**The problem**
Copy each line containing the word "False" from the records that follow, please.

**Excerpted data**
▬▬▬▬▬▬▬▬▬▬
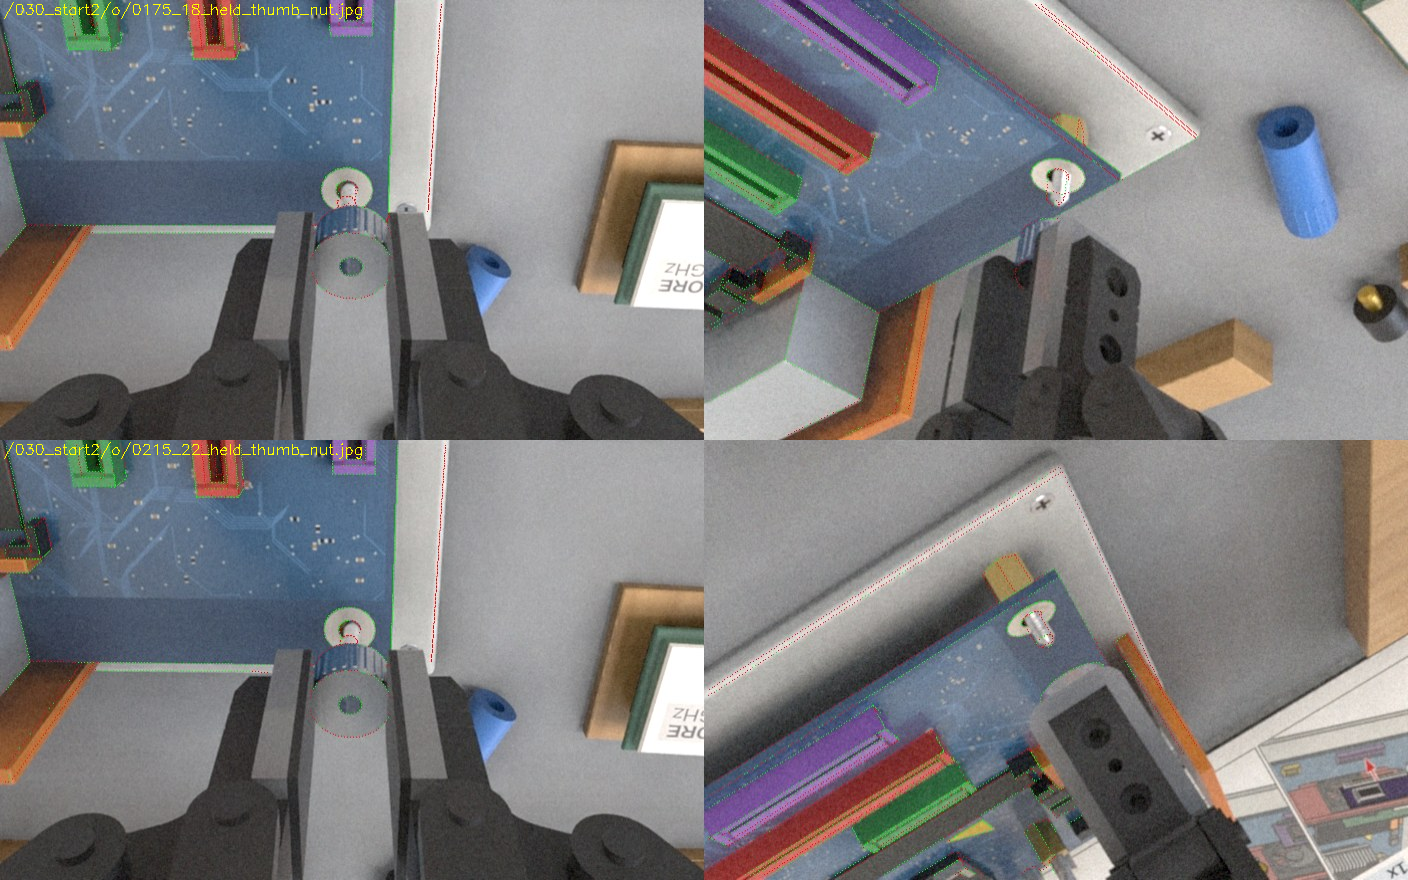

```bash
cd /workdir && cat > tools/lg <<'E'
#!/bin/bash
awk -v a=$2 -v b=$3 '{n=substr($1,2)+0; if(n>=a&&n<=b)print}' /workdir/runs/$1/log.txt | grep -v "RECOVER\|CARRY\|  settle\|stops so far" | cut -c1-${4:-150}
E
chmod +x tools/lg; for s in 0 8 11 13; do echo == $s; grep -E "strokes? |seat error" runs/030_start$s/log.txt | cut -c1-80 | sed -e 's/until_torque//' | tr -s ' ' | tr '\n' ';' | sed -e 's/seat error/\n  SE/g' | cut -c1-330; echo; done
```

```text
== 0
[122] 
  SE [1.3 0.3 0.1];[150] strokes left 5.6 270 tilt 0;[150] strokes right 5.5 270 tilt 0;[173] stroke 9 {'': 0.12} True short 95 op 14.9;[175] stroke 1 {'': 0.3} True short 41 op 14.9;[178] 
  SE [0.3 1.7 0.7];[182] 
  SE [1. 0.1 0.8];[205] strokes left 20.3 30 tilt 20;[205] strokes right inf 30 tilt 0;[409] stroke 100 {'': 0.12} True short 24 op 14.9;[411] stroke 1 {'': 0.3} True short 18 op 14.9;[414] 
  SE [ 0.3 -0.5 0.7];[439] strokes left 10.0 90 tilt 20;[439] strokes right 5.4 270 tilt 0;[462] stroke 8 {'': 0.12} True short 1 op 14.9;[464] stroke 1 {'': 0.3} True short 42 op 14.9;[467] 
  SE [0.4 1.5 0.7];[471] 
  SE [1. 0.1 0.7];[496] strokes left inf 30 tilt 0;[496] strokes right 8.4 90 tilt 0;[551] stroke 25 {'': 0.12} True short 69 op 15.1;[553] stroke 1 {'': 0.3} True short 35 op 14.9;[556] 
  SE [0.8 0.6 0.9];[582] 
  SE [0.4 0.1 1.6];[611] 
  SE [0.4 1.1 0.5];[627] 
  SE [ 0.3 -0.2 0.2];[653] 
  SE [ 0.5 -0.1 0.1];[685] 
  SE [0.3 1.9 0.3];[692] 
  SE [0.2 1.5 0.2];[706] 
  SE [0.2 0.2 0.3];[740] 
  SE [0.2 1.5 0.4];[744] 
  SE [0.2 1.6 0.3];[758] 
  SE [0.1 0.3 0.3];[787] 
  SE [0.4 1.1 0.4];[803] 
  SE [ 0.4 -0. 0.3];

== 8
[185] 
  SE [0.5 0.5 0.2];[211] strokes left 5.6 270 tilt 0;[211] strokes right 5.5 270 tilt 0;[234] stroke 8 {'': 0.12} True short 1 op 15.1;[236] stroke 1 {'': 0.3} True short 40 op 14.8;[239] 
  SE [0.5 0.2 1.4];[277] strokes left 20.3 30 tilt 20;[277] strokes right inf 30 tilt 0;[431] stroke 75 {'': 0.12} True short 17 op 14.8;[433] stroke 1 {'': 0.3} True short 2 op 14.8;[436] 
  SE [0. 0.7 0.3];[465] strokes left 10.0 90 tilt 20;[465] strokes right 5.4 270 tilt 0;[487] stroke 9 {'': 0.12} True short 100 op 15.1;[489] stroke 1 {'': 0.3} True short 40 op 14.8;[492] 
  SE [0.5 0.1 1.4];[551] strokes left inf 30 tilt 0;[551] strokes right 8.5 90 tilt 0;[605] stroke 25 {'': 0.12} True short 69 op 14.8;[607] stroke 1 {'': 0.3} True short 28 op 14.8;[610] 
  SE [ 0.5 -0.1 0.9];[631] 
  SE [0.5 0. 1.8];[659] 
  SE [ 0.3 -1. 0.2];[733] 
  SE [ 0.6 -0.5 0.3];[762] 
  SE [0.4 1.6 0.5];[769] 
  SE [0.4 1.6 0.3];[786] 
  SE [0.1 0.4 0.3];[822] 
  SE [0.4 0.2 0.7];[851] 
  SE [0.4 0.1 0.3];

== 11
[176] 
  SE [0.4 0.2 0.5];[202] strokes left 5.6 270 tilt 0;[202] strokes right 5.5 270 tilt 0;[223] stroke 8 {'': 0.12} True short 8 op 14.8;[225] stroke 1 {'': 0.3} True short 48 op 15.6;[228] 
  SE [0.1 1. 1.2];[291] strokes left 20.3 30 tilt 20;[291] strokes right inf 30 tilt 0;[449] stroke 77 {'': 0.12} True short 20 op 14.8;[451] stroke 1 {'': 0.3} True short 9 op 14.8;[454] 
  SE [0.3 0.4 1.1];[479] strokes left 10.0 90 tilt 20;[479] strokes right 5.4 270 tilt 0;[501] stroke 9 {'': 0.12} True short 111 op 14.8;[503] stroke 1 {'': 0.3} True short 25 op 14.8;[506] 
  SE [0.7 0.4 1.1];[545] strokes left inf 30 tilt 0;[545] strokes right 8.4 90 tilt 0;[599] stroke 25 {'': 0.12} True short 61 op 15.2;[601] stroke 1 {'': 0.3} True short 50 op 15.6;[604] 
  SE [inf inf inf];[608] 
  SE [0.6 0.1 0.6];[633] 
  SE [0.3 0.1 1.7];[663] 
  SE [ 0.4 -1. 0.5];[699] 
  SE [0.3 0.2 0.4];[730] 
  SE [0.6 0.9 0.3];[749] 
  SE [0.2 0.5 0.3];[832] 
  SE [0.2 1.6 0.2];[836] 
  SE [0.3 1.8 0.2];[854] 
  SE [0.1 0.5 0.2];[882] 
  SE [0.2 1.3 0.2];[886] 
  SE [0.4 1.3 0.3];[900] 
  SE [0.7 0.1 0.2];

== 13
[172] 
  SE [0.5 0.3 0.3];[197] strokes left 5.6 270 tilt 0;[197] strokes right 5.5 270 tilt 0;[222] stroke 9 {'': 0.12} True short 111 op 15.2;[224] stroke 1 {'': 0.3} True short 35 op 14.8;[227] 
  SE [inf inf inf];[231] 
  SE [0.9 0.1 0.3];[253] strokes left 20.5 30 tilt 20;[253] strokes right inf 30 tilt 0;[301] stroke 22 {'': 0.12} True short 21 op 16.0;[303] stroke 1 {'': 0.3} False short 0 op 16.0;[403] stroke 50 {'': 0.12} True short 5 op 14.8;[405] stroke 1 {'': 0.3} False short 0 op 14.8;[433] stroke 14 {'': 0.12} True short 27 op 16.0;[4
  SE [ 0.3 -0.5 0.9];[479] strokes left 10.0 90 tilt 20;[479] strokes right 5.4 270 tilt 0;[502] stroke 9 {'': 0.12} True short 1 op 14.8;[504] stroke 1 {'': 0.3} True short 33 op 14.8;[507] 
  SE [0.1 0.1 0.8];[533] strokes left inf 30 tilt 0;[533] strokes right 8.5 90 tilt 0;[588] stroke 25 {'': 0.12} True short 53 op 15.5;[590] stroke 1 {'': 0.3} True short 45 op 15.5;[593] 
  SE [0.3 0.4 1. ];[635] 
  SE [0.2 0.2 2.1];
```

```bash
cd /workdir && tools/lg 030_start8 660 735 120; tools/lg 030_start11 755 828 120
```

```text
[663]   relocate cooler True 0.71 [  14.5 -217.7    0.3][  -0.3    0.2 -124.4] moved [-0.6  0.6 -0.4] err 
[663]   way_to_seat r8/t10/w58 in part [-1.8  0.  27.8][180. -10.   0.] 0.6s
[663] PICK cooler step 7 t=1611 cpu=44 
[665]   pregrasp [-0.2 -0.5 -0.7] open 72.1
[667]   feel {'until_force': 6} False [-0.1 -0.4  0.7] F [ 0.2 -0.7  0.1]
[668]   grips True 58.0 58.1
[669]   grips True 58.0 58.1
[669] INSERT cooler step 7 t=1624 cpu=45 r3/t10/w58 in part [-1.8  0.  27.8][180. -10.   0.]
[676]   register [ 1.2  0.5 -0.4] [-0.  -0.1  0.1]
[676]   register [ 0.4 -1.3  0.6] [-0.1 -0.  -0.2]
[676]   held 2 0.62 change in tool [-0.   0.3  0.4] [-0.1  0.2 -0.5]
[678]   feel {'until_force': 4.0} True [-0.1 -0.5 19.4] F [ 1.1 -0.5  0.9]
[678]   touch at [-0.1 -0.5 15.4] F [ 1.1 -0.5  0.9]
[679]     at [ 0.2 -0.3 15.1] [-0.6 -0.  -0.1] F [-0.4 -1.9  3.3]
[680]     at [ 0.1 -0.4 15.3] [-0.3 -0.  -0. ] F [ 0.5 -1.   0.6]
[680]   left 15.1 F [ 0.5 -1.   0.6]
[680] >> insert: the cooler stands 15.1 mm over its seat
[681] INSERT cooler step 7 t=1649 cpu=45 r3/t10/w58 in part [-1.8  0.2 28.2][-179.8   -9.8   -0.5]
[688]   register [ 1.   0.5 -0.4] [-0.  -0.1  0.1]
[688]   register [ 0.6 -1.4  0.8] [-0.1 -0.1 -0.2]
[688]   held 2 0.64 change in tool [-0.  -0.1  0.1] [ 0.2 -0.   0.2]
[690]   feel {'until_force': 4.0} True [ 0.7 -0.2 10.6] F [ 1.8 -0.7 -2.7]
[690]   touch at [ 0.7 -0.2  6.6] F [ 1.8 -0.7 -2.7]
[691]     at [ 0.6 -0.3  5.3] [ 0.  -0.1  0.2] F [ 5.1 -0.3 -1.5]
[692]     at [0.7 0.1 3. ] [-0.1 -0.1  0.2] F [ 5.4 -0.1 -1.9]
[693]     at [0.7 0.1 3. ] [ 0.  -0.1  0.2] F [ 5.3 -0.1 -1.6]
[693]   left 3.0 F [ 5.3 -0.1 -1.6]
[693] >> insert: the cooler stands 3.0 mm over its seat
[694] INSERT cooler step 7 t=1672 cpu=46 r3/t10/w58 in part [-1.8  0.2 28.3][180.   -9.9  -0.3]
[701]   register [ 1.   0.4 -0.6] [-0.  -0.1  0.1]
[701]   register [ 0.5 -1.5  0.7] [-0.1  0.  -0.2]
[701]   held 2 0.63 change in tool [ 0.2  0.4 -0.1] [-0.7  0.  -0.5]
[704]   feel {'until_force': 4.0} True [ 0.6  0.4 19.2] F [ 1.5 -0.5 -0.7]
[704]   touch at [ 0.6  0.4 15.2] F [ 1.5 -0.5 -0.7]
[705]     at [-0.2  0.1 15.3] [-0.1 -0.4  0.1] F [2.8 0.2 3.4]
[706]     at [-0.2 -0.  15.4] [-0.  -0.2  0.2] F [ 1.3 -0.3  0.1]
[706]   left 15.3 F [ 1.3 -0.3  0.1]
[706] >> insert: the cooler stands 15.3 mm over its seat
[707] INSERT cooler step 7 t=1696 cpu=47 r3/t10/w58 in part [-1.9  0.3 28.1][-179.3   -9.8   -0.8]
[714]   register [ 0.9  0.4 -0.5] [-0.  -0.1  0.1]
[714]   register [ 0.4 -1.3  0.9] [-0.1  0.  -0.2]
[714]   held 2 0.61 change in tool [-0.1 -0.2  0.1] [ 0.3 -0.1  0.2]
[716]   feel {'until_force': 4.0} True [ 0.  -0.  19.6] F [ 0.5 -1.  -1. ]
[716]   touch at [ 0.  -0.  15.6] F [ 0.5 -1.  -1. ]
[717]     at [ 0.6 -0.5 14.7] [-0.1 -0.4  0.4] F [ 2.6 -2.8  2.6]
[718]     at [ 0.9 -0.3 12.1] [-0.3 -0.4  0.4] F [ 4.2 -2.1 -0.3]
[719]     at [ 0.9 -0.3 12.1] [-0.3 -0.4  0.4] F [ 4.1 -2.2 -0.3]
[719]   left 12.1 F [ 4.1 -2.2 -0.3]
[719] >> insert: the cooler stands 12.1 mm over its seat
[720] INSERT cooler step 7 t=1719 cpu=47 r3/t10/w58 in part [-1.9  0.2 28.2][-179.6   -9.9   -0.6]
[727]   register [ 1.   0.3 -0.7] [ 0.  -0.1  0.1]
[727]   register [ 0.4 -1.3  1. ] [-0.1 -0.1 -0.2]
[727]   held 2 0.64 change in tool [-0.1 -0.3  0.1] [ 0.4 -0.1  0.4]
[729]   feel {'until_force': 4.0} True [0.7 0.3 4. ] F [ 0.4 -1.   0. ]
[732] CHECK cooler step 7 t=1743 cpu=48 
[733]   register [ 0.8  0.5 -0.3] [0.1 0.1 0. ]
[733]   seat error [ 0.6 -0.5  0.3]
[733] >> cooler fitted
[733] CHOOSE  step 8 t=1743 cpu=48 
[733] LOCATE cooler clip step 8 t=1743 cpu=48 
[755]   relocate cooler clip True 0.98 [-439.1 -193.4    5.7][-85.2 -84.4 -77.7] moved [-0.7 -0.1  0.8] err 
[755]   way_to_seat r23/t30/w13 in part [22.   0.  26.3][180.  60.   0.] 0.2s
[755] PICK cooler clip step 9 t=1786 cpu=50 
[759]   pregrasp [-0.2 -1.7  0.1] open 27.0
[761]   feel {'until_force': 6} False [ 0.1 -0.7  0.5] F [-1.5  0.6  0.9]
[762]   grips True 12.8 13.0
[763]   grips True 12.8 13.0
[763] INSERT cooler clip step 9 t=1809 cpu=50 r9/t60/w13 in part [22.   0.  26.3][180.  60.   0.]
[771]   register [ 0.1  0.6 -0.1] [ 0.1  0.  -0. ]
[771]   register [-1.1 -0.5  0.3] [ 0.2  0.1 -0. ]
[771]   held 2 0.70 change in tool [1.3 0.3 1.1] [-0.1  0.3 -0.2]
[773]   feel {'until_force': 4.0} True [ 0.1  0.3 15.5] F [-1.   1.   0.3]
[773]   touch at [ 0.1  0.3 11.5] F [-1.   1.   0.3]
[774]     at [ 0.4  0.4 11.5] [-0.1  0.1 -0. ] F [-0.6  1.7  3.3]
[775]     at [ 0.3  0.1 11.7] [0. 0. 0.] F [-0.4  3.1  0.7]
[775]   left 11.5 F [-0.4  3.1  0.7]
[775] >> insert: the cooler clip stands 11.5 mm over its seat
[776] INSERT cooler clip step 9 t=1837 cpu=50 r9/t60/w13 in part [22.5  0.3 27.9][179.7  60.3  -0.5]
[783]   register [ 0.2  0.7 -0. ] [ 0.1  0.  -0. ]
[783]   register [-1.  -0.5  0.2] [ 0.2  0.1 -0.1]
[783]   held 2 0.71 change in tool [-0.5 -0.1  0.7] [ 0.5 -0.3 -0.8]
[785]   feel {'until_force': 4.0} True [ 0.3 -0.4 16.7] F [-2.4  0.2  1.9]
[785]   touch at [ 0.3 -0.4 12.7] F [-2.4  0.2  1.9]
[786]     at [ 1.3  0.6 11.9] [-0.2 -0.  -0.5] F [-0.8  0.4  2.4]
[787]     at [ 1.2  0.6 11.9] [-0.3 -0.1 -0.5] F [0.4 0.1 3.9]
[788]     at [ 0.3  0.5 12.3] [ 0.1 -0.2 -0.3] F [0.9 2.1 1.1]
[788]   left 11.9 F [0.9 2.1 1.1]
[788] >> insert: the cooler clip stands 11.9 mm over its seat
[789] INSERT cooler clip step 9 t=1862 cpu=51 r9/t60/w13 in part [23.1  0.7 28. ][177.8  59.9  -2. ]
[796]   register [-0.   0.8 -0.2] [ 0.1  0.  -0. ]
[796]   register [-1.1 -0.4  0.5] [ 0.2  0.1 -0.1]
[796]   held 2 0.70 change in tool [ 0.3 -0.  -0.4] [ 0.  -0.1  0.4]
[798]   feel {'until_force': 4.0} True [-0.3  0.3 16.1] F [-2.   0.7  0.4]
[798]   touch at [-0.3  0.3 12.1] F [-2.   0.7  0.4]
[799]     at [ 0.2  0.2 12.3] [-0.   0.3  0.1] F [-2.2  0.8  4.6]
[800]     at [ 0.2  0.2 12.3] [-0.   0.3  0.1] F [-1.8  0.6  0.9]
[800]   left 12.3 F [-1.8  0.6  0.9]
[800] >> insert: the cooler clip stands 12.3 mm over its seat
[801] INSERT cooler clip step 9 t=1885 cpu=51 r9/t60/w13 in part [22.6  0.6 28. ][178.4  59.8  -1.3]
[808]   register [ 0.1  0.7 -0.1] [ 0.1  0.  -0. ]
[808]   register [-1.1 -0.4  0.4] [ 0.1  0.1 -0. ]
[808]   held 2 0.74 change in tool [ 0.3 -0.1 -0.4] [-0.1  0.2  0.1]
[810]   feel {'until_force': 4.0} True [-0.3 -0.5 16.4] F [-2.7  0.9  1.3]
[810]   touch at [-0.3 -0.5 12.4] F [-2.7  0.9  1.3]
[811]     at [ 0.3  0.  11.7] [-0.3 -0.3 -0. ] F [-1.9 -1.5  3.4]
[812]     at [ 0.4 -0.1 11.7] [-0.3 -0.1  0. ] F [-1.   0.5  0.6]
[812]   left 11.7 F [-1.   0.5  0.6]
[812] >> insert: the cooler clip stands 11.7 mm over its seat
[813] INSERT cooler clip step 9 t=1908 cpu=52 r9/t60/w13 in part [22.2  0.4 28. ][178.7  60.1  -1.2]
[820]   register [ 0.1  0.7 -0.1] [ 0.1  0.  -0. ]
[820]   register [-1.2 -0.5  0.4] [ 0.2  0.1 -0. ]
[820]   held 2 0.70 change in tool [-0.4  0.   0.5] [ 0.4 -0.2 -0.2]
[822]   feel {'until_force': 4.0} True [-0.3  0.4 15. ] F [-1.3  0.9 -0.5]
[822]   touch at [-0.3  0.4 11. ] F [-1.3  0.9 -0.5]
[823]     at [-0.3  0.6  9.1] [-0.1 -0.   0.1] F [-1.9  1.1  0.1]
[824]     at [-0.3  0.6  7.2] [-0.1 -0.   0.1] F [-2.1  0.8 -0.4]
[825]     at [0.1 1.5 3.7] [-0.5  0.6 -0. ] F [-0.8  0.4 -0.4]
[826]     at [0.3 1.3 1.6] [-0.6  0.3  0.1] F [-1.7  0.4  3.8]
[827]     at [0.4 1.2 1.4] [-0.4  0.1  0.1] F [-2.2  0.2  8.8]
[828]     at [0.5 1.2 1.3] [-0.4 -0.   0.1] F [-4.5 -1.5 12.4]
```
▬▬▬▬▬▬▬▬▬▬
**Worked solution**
  SE [0.9 0.1 0.3];[253] strokes left 20.5 30 tilt 20;[253] strokes right inf 30 tilt 0;[301] stroke 22 {'': 0.12} True short 21 op 16.0;[303] stroke 1 {'': 0.3} False short 0 op 16.0;[403] stroke 50 {'': 0.12} True short 5 op 14.8;[405] stroke 1 {'': 0.3} False short 0 op 14.8;[433] stroke 14 {'': 0.12} True short 27 op 16.0;[4
[667]   feel {'until_force': 6} False [-0.1 -0.4  0.7] F [ 0.2 -0.7  0.1]
[761]   feel {'until_force': 6} False [ 0.1 -0.7  0.5] F [-1.5  0.6  0.9]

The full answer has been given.